井上尚弥の背中で奮い立った平岡アンディ ラスベガス完勝で得た自信「世界は遠くない」<Number Web> photograph by Getty Images

ラスベガスのリングで大きな成長を示した平岡アンディ。危なげない完勝劇だった

父コジョ「国内で相手がいない」

 父であり、トレーナーであるガーナ系アメリカ人のジャスティス・コジョ氏もそんな状況に焦りを感じていたのかもしれない。技術的にも体力的にも成熟期を迎えつつある息子のキャリアについて、こう話していた。
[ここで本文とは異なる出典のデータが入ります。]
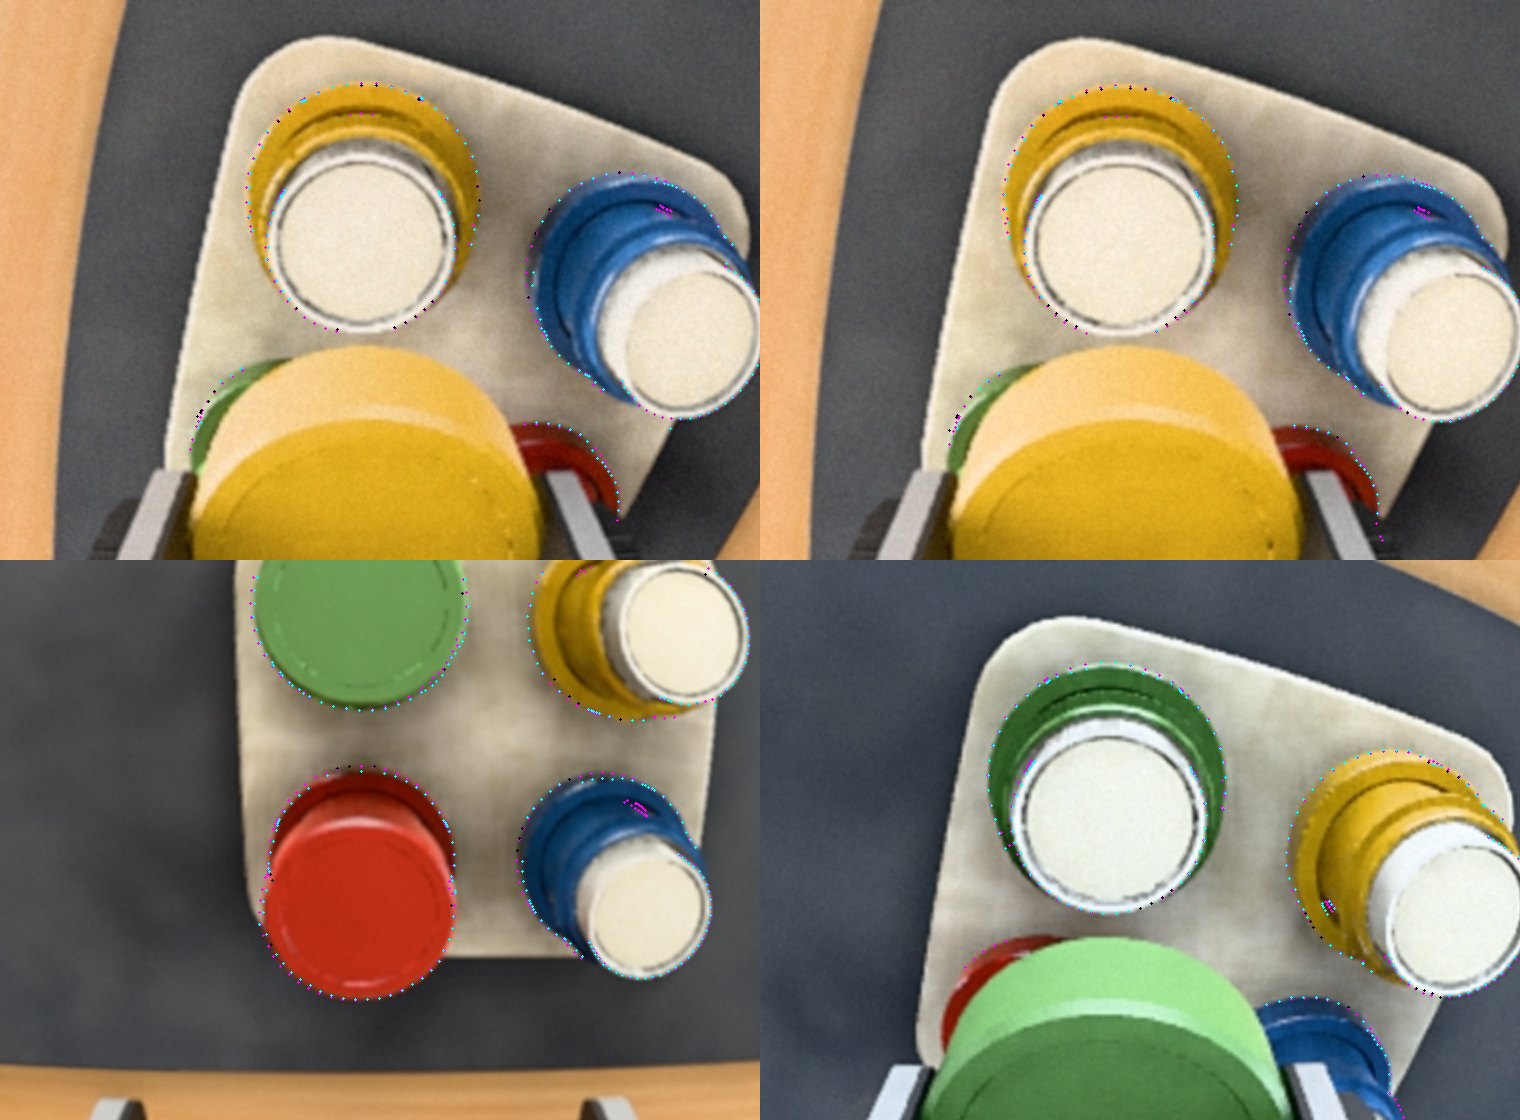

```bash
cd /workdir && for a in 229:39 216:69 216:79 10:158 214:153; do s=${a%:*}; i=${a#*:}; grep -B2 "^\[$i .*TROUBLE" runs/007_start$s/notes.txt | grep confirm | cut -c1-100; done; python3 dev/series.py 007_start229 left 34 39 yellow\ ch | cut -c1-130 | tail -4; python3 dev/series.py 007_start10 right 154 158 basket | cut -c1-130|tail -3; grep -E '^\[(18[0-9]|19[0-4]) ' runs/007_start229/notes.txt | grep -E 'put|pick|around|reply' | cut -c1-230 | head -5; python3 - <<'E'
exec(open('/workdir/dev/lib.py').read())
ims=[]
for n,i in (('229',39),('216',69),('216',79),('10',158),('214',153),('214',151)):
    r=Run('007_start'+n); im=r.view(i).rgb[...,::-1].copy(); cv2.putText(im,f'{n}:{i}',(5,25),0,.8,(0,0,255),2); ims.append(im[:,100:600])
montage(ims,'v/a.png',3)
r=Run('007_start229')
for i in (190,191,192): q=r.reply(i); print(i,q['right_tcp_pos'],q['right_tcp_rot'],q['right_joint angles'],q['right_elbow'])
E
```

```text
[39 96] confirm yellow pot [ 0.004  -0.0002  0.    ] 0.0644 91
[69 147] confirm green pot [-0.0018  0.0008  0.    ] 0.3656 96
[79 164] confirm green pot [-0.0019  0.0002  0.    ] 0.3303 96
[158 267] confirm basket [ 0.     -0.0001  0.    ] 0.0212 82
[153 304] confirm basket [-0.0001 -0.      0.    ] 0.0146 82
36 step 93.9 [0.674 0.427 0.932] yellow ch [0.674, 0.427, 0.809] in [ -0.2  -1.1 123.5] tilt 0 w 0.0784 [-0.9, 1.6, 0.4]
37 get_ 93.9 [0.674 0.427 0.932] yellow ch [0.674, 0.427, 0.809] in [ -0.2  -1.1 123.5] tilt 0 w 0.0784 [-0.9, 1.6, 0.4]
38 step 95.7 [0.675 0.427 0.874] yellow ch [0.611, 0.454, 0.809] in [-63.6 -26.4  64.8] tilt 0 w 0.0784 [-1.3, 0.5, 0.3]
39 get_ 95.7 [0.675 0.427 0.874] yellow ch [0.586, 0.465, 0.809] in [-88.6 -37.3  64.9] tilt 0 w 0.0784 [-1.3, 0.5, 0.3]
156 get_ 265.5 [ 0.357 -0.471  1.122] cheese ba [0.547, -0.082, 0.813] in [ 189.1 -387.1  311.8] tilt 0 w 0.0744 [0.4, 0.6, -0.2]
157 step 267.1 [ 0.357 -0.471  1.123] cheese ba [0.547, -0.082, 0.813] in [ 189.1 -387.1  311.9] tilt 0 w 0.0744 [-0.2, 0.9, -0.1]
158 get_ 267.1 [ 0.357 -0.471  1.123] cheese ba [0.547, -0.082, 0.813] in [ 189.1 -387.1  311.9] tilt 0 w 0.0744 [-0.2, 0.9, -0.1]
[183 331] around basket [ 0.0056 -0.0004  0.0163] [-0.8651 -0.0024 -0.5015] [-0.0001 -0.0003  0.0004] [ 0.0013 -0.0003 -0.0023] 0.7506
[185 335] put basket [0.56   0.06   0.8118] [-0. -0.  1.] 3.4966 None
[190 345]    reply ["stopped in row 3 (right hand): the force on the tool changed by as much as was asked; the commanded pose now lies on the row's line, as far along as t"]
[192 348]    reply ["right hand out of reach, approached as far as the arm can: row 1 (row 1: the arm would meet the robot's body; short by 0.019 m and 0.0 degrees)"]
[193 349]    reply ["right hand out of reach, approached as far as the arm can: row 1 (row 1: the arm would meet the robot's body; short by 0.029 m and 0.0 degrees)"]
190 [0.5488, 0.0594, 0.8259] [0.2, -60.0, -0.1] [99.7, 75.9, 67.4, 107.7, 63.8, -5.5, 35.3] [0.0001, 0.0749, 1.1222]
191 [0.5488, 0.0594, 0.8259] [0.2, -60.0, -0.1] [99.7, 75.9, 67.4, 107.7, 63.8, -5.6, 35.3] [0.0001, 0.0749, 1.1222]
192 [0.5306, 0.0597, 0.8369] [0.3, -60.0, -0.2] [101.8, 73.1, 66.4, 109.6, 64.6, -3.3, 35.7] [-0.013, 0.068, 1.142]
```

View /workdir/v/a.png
「この1年で精神的なムラもなくなり、ボクサーとして1つ上のレベルに上がったと感じている。その反面、強くなりすぎて、国内ではなかなかタイトル戦を受けてくれる相手がいない、という現実には頭を悩ませていた。そんなタイミングでコロナが広がった。タイトル戦どころか、試合開催自体が難しい状況になってしまった。でも、それはみんな同じだから仕方ない。大切なのはこの時間でアンディが何をするか、ということだから」

黙々と練習を続ける井上尚弥

 プロボクサーにとって、興行の目処が立たないことほど恐ろしいことはない。アンディ自身は、「この状況だからこそポジティブに捉えました」と言うが、ジムにも満足に通えず、スパーリングパートナーも呼ぶことができないまま、モチベーションを維持することの難しさは容易に想像がつく。延期、延期を重ねたこの半年間の過ごし方についてこう振り返る。

「拳だけで食べていくという決意も込めて、次の試合後にバイト先を辞める予定でした。ただ、『このままボクシングが出来なくなるかもしれない』という不安もよぎり、続けさせてもらったんです。正直にいえば、7月頃までは気持ちを切らさずにやれていましたが、8月には『本当に試合が出来るのだろうか』と、どうしようもない不安に襲われましたよ。そんな精神状態でボクシングは出来ないので思い切ってトレーニングを休み、気分転換に近場に出かけたことがあったんです。僕の人生でもほとんど初めてというくらい、ボクシングから離れた時間でした。その小旅行がリフレッシュに繋がり、翌日には再び活力が戻ってきた。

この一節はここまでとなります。